Flickr/Beat The Microbead

'Sopa de plástico'

As micropartículas de plásticos começaram a ser usadas pela indústria cosmética no início dos anos 2000 por serem mais baratas e terem eficácia parecida com produtos naturais. De lá pra cá, essas partículas foram colocadas em esfoliantes, cremes dentais, sabonetes esfoliantes e até cremes de limpeza.

O impacto desse componente, no entanto, começou a ser estudado há poucos anos e já preocupa o mundo. Diversas ONGs especializadas em campanhas para banir o uso de microplásticos dizem que, todos os anos, os mares recebem mais de bilhões de pequenas bolinhas de plásticos -- o que está transformando os mares em verdadeiras "sopas de plástico."

Pesquisadores da Universidade de Ghent, na Bélgica, divulgaram um estudo que sugere que pessoas que comem frutos do mar ingerem, todos os anos, mais de 11 mil pequenos pedaços de microplástico e alertaram sobre os riscos para a saúde à medida que essas substâncias vão sendo acumuladas no corpo a longo prazo.

"Agora que sabemos que eles [microplásticos] entram em nosso organismo e ficam por algum tempo, precisamos saber o destino desses plásticos", disse Colin Janssen, coordenador do estudo ao The Telegraph. "Para onde eles vão?

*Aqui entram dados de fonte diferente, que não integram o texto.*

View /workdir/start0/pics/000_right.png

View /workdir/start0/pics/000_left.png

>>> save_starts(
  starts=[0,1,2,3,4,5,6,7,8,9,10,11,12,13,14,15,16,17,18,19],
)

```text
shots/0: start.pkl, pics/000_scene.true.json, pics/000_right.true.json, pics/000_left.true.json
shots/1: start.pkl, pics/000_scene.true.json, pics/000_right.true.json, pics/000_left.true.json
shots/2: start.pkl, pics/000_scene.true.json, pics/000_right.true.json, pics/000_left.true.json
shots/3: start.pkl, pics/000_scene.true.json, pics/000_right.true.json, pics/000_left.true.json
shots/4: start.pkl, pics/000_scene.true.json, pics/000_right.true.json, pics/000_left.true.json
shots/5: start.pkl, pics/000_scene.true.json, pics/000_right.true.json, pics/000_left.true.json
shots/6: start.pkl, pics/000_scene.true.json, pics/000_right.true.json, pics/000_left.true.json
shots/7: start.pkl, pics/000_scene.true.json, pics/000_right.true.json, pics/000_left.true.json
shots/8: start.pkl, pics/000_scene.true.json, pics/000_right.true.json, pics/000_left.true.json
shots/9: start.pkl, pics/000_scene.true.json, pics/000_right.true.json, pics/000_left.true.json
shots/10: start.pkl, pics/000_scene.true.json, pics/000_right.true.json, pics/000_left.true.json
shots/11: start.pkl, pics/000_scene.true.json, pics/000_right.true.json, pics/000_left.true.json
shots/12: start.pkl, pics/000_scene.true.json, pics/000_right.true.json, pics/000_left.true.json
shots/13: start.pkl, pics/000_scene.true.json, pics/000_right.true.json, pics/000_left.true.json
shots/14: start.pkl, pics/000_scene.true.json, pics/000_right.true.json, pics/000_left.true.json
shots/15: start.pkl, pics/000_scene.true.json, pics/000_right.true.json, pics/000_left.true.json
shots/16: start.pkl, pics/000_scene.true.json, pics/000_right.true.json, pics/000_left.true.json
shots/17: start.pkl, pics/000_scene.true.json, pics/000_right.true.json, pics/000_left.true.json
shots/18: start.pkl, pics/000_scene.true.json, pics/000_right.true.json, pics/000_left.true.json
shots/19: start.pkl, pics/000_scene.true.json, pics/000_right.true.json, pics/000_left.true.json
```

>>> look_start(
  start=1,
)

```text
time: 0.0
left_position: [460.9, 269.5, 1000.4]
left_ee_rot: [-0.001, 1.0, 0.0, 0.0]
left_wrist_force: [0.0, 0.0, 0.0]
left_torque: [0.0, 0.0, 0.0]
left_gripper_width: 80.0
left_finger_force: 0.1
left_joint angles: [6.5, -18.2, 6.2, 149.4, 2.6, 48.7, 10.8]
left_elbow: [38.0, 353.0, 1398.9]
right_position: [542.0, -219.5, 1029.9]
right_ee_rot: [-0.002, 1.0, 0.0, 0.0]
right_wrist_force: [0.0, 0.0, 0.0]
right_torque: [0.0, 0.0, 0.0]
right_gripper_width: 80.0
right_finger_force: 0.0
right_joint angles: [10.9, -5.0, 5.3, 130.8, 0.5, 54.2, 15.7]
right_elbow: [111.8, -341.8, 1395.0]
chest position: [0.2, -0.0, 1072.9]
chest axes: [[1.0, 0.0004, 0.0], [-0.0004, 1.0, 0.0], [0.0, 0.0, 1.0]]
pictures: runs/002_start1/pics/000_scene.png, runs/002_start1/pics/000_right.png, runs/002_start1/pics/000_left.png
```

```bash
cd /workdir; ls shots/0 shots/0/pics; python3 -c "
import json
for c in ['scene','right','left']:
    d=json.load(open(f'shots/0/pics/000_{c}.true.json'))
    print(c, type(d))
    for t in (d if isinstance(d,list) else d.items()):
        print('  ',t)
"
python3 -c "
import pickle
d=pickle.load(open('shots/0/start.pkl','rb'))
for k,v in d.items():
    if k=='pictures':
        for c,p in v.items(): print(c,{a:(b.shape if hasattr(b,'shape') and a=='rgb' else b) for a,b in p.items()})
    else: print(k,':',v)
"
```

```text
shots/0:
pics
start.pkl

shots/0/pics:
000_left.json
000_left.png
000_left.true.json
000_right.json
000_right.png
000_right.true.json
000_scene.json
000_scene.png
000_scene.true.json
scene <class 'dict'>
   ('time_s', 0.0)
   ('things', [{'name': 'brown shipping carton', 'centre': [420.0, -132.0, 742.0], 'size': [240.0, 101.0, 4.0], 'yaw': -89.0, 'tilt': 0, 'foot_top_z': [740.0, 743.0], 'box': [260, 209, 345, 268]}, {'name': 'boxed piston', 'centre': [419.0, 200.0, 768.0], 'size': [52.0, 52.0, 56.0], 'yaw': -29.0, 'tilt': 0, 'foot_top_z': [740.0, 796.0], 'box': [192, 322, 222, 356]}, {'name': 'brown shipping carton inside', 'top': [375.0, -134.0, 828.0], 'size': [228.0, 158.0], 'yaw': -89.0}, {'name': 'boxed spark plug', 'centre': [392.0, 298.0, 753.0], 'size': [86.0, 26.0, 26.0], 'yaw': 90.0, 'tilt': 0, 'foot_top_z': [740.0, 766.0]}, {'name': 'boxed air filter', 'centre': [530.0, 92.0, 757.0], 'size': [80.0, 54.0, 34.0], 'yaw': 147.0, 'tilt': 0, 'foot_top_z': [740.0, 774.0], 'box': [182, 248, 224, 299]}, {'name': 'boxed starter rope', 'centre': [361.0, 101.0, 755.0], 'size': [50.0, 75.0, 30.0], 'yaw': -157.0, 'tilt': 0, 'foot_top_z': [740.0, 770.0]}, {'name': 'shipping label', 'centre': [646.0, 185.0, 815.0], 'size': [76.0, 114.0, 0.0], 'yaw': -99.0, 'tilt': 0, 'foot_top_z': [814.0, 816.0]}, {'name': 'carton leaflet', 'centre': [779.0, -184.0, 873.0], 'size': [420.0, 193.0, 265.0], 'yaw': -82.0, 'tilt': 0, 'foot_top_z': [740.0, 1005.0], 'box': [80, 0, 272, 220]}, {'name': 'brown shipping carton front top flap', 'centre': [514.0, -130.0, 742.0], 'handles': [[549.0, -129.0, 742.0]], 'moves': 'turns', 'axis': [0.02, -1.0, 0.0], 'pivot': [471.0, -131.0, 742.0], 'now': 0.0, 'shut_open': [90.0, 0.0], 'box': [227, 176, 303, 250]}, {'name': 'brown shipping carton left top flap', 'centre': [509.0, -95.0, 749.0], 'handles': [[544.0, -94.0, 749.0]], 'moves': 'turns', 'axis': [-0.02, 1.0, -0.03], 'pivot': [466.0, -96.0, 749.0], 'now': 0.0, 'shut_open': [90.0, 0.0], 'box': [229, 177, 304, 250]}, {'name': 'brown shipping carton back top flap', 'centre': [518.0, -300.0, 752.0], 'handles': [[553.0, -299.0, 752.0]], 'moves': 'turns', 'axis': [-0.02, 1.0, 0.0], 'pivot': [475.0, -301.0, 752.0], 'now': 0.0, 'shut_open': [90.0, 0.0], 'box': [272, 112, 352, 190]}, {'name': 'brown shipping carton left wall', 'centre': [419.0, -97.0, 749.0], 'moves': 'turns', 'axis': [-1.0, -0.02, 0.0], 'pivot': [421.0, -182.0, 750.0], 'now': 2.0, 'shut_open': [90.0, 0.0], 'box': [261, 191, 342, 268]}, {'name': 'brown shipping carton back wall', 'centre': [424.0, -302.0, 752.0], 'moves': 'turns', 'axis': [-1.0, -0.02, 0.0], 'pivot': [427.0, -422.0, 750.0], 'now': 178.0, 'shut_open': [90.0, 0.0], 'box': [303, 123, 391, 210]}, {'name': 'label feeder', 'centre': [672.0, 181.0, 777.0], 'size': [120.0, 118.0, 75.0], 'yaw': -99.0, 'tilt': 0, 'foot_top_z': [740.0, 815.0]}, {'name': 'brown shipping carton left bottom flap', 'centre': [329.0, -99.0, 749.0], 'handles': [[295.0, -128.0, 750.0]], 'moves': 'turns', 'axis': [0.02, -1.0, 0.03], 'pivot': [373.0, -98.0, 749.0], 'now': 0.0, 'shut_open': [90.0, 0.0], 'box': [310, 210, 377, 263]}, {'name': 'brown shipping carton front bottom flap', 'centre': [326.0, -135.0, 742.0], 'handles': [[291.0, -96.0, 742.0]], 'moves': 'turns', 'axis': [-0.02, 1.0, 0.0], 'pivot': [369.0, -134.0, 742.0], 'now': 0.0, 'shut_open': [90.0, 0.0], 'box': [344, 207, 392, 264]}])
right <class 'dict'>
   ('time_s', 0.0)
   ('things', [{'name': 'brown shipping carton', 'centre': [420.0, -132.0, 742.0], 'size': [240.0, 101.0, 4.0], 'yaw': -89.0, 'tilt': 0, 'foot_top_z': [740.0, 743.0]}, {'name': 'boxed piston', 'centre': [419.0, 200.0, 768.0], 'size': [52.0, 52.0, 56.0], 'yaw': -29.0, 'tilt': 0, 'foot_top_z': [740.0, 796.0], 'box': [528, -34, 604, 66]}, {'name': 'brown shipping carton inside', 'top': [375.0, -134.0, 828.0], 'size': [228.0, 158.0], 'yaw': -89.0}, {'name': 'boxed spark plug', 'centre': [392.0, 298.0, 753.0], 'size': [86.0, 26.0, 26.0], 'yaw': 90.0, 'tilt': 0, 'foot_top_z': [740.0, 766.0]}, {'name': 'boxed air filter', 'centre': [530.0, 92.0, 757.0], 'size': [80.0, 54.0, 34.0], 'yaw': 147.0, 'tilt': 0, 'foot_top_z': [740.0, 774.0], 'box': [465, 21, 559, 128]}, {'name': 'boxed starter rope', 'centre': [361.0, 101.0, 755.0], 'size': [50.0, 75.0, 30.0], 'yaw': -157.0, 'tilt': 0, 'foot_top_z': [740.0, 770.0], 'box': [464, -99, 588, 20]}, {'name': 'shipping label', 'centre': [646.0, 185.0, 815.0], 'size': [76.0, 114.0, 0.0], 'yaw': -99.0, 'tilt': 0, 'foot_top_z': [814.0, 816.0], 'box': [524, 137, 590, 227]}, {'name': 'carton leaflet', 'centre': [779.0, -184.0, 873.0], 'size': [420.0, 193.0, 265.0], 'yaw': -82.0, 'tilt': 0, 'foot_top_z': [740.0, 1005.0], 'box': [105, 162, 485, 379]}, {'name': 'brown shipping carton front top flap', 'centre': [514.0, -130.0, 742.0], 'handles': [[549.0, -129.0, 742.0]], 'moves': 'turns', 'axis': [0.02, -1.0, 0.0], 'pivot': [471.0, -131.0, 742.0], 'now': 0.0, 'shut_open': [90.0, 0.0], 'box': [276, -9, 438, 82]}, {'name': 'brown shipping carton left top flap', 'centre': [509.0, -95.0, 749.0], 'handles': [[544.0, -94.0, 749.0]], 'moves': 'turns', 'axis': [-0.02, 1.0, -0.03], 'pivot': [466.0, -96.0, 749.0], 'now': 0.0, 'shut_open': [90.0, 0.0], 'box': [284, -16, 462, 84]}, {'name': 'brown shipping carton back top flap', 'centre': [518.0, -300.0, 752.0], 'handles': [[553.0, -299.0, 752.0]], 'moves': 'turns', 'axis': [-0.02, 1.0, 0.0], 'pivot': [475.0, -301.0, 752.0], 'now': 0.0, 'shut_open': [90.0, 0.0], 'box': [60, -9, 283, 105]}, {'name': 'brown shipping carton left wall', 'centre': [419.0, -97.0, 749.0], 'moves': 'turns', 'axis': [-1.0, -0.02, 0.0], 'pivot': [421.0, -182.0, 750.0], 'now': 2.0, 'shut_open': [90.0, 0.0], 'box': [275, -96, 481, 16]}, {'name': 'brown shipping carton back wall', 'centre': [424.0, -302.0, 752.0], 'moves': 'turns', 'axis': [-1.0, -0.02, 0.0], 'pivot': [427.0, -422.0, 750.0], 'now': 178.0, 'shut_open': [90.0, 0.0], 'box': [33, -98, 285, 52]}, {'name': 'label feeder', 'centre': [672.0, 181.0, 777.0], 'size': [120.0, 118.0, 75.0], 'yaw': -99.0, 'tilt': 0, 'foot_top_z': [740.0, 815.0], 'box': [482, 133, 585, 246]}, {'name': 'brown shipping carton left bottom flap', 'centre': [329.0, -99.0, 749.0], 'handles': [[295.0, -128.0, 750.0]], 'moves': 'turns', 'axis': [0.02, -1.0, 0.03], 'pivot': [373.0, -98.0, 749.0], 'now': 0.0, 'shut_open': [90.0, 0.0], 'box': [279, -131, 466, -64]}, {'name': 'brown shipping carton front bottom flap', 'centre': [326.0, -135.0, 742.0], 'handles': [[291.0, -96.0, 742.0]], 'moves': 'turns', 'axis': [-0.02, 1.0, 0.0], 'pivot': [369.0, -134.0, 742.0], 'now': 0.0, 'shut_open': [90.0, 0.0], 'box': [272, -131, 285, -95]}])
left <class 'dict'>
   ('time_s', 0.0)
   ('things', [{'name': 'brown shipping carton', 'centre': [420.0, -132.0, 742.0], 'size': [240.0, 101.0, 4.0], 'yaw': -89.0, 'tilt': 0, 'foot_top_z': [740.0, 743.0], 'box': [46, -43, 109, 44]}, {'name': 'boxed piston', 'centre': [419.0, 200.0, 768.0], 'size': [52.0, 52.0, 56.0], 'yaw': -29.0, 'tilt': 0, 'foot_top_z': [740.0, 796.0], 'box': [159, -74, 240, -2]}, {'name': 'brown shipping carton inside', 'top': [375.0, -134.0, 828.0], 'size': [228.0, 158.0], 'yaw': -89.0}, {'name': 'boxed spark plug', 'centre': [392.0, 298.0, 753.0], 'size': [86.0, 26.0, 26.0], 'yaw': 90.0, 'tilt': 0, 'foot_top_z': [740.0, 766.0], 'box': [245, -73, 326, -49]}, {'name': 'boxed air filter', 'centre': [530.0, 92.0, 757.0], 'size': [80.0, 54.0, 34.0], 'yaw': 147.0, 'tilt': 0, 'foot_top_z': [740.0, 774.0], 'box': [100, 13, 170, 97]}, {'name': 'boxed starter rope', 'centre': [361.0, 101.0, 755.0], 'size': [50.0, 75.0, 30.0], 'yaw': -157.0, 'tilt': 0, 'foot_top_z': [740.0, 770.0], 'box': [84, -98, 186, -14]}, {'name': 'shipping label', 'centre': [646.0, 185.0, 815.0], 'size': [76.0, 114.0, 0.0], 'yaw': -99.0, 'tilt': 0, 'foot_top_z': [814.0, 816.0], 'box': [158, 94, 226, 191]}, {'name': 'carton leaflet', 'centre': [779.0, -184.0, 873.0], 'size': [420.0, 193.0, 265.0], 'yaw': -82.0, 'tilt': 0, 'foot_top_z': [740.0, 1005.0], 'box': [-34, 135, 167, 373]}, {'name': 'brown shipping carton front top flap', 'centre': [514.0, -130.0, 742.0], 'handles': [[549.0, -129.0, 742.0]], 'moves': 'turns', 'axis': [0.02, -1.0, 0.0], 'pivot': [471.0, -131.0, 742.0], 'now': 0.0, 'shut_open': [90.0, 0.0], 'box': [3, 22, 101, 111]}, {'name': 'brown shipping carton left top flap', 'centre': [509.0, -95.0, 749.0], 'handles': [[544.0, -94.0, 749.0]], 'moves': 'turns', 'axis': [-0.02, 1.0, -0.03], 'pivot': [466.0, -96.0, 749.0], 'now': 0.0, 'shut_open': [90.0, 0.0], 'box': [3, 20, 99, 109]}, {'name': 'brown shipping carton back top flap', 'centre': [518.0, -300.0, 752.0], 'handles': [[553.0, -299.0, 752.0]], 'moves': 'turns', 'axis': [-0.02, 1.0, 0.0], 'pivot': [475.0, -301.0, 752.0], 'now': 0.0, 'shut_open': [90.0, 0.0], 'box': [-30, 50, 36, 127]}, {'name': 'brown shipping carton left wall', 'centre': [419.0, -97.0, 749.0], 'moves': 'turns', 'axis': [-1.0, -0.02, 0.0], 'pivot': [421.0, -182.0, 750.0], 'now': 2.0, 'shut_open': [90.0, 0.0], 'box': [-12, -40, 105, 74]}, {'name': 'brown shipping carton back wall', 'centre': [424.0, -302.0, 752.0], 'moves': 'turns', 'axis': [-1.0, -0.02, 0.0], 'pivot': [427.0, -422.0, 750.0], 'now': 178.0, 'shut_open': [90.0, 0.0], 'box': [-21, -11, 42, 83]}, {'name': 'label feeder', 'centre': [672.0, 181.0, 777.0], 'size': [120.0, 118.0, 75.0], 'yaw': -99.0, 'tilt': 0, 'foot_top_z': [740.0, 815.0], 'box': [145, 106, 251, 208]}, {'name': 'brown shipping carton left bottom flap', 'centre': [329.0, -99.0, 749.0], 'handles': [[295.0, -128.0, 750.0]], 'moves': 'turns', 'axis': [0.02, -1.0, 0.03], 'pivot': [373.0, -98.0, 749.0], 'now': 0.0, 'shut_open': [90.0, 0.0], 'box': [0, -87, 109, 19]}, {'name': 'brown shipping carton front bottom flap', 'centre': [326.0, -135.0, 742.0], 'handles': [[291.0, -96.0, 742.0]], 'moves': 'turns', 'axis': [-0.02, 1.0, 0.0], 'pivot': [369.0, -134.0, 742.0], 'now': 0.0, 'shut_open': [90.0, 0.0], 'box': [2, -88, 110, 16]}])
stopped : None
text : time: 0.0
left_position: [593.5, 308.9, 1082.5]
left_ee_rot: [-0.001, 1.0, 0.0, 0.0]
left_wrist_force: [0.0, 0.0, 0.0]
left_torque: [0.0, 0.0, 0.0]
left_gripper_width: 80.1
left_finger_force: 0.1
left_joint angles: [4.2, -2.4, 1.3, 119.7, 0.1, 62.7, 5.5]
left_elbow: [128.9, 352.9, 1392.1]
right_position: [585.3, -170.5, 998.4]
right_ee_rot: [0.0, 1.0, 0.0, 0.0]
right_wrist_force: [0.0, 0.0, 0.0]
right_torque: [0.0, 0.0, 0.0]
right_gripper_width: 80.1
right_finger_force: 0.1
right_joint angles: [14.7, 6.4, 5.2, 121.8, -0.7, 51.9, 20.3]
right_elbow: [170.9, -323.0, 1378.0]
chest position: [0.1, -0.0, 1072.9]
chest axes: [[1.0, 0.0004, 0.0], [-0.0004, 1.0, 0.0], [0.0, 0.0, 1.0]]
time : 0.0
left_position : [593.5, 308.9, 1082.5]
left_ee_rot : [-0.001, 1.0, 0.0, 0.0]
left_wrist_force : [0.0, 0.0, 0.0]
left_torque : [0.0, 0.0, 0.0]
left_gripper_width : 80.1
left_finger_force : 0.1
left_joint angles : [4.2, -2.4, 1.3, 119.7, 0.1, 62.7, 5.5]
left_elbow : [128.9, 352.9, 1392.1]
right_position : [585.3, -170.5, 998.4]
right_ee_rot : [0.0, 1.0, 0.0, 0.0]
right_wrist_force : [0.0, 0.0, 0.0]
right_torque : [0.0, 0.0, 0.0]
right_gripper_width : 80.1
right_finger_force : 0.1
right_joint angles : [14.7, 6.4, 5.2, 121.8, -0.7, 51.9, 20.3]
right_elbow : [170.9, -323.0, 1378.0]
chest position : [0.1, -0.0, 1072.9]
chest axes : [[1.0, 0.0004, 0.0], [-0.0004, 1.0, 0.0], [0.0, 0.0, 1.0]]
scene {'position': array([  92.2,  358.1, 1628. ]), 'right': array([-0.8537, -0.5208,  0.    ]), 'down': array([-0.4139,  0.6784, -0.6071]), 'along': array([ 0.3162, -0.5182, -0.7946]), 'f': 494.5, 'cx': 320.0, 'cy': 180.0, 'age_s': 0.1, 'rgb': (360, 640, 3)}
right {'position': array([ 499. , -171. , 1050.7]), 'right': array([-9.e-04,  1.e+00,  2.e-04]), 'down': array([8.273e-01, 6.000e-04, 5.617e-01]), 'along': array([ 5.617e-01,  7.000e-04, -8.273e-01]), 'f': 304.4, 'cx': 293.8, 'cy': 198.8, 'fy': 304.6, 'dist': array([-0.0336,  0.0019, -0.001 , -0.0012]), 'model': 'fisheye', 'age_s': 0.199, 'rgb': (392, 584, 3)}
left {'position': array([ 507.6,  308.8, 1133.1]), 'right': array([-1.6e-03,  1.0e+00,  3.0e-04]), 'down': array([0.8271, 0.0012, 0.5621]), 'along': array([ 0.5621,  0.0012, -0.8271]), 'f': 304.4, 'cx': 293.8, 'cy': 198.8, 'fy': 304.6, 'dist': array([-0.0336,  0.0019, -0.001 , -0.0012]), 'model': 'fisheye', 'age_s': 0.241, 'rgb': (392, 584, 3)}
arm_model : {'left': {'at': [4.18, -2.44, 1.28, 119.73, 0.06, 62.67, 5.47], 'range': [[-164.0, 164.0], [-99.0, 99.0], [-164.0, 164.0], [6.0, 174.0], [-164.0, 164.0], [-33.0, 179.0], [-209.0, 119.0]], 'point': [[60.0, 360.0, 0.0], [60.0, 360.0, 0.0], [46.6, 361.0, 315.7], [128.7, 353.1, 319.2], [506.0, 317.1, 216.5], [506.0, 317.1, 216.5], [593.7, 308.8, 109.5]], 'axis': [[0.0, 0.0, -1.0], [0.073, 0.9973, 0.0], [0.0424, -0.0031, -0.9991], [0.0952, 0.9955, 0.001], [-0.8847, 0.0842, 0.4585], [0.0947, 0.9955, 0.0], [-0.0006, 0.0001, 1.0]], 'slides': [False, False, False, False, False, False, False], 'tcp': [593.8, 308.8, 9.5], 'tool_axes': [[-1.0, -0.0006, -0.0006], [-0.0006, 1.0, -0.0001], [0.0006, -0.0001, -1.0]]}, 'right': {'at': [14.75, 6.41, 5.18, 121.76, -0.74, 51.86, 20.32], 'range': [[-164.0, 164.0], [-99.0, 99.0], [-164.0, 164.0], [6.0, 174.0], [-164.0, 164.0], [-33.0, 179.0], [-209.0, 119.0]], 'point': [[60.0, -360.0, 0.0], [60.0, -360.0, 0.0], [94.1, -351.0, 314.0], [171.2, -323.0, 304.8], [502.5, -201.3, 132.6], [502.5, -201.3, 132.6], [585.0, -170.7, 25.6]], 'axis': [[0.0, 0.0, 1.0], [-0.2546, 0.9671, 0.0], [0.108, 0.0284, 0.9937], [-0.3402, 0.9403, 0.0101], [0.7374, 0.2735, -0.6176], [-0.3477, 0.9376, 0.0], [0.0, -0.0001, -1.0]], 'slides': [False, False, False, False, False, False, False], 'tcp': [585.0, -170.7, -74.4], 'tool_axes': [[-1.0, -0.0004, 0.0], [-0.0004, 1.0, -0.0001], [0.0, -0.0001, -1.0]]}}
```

Eles são encapsulados por tecidos e expelidos pelo corpo ou causam inflamação ou coisas piores?"

O estudo, um dos primeiros sobre o tema, calculou que 99% dos microplásticos são expelidos pelo corpo humano. Mas o restante preocupou os pesquisadores. "Os produtos são tóxicos? Nós não sabemos e realmente precisamos saber."

Como saber se meu esfoliante tem plástico?

A melhor maneira de saber se o seu produto contém plástico é olhando a composição do produto, no rótulo. Normalmente, as empresas utilizam outros nomes para identificar o material, como polietileno e polipropileno. Em alguns rótulos, a informação ainda podem estar em inglês, como um desses nomes:

Polyethylene, polypropylene, polyethylene terephthalate, polytetrafluoroethylene, polymethyl methacrylate e nylon.

Em 2012, as ONGs holandesas North Sea Foundation e Plastic Soup Foundation criaram um aplicativo que identifica, através do código de barras, se o produto possui ou não microparticulas de plástico. O app chamado Beat the Microbead (Combate às Microesferas) está disponível para smartphones em inglês, mas consegue identificar alguns produtos daqui do Brasil.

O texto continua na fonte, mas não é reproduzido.